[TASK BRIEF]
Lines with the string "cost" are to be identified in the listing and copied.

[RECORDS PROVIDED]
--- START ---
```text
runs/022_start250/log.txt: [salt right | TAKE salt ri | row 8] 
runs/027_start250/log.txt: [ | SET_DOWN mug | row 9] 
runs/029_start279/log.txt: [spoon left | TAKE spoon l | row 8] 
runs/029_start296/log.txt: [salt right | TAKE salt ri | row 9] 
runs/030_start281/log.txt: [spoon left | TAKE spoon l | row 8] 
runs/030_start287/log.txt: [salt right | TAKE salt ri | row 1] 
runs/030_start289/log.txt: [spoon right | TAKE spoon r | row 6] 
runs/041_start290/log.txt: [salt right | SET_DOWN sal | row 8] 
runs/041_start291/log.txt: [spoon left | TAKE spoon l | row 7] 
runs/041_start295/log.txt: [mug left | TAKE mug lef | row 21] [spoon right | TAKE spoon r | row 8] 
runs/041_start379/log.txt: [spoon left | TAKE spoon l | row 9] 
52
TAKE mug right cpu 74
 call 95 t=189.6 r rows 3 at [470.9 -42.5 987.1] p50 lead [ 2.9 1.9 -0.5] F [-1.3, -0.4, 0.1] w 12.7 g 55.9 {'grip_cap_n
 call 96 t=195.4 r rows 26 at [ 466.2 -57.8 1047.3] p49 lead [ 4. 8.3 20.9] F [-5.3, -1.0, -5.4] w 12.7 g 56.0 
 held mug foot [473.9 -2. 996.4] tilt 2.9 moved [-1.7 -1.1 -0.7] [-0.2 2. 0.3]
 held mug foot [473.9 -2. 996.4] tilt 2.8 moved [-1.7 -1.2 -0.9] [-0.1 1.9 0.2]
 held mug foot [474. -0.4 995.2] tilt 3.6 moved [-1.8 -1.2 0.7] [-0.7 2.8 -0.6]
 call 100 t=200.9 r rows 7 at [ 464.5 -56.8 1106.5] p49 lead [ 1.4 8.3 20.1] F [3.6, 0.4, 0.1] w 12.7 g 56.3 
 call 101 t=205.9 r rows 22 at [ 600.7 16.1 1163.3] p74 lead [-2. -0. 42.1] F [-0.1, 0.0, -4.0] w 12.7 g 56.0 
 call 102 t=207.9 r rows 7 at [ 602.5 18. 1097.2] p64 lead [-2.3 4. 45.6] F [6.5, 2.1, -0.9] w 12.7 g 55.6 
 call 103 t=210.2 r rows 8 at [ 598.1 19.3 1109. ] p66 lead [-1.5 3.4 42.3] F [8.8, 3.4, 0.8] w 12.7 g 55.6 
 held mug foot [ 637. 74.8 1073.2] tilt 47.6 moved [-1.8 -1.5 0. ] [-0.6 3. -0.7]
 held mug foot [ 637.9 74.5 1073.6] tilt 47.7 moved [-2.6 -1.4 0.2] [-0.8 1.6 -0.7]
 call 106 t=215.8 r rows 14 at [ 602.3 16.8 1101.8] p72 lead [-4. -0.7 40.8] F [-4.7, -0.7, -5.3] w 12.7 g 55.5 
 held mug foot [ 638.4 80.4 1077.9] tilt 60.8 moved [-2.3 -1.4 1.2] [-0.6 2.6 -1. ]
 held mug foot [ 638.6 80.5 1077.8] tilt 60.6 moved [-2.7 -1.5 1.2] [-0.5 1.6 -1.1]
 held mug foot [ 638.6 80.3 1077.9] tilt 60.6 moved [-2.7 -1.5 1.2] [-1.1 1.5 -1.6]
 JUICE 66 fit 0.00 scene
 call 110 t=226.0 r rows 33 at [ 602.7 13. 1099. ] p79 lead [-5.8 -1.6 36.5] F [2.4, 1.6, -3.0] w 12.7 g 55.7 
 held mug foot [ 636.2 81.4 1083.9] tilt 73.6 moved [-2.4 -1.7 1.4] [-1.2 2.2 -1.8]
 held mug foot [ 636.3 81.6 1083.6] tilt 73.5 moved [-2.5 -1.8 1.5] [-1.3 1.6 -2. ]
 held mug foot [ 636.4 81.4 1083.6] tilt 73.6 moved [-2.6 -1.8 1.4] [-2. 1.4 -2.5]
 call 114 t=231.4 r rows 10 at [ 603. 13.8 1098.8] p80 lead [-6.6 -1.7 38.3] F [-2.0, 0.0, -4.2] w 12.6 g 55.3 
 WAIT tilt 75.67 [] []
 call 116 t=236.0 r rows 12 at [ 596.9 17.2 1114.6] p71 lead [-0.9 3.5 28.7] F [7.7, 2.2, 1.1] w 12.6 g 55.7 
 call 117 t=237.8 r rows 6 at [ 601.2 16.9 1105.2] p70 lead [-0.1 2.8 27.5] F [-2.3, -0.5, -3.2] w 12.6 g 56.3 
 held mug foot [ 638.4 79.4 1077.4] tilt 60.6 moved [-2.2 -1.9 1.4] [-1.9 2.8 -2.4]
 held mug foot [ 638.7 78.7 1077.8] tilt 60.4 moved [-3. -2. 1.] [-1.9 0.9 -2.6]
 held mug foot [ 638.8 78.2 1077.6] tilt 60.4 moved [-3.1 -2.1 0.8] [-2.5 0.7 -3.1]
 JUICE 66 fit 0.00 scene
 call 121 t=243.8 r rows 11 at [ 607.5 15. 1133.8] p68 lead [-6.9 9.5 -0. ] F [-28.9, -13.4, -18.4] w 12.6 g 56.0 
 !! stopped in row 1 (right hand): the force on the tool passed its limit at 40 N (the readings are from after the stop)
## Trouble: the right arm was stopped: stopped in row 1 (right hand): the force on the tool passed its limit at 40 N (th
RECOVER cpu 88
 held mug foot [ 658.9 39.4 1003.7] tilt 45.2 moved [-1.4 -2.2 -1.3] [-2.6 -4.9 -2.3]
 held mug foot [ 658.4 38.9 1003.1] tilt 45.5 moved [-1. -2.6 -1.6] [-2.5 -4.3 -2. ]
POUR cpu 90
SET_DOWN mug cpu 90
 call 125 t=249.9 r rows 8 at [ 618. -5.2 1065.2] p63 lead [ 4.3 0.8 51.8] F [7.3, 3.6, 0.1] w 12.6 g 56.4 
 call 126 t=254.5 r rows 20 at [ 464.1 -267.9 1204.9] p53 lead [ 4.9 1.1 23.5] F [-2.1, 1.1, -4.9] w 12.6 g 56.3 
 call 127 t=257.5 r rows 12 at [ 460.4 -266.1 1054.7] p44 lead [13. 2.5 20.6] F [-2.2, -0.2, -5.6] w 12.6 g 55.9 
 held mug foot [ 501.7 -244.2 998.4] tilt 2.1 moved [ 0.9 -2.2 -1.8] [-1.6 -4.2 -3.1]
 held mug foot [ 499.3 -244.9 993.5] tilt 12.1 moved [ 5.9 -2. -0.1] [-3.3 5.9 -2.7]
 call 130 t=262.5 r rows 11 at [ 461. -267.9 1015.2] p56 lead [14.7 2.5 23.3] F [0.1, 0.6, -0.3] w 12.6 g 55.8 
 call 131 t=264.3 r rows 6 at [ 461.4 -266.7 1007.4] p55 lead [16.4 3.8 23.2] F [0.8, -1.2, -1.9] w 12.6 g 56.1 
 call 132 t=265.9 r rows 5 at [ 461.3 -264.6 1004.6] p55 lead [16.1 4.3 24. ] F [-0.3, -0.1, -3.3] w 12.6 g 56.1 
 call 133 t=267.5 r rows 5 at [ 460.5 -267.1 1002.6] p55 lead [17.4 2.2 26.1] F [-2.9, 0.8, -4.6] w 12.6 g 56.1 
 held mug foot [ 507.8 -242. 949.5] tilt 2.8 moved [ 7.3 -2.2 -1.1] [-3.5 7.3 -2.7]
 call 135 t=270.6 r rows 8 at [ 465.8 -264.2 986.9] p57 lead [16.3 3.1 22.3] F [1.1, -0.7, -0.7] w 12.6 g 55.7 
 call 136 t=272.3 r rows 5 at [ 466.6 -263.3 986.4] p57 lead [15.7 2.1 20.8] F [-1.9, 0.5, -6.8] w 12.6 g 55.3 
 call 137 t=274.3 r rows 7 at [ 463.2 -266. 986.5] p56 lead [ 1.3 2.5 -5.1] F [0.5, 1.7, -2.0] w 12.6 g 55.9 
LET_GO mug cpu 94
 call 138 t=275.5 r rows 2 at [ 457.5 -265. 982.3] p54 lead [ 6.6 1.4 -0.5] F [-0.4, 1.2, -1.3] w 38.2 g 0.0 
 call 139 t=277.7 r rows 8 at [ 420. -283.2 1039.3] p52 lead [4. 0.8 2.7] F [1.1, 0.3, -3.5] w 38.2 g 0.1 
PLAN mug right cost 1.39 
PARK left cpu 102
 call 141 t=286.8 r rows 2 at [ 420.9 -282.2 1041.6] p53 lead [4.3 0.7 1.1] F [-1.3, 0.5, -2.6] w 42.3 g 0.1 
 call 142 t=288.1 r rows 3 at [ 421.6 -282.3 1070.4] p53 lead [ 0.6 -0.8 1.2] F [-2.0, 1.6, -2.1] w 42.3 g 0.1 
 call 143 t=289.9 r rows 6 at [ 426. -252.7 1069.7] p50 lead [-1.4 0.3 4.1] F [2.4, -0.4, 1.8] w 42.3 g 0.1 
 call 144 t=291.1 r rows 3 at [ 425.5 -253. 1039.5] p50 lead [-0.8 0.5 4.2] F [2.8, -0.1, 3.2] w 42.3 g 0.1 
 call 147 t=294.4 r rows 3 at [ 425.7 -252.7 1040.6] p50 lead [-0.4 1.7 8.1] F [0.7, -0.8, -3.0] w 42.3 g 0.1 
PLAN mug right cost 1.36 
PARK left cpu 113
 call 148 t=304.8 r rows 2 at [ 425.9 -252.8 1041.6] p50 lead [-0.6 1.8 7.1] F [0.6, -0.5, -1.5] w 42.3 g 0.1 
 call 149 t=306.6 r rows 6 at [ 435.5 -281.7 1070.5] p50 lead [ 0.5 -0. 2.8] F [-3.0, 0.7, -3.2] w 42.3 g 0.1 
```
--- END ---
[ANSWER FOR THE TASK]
PLAN mug right cost 1.39 
PLAN mug right cost 1.36 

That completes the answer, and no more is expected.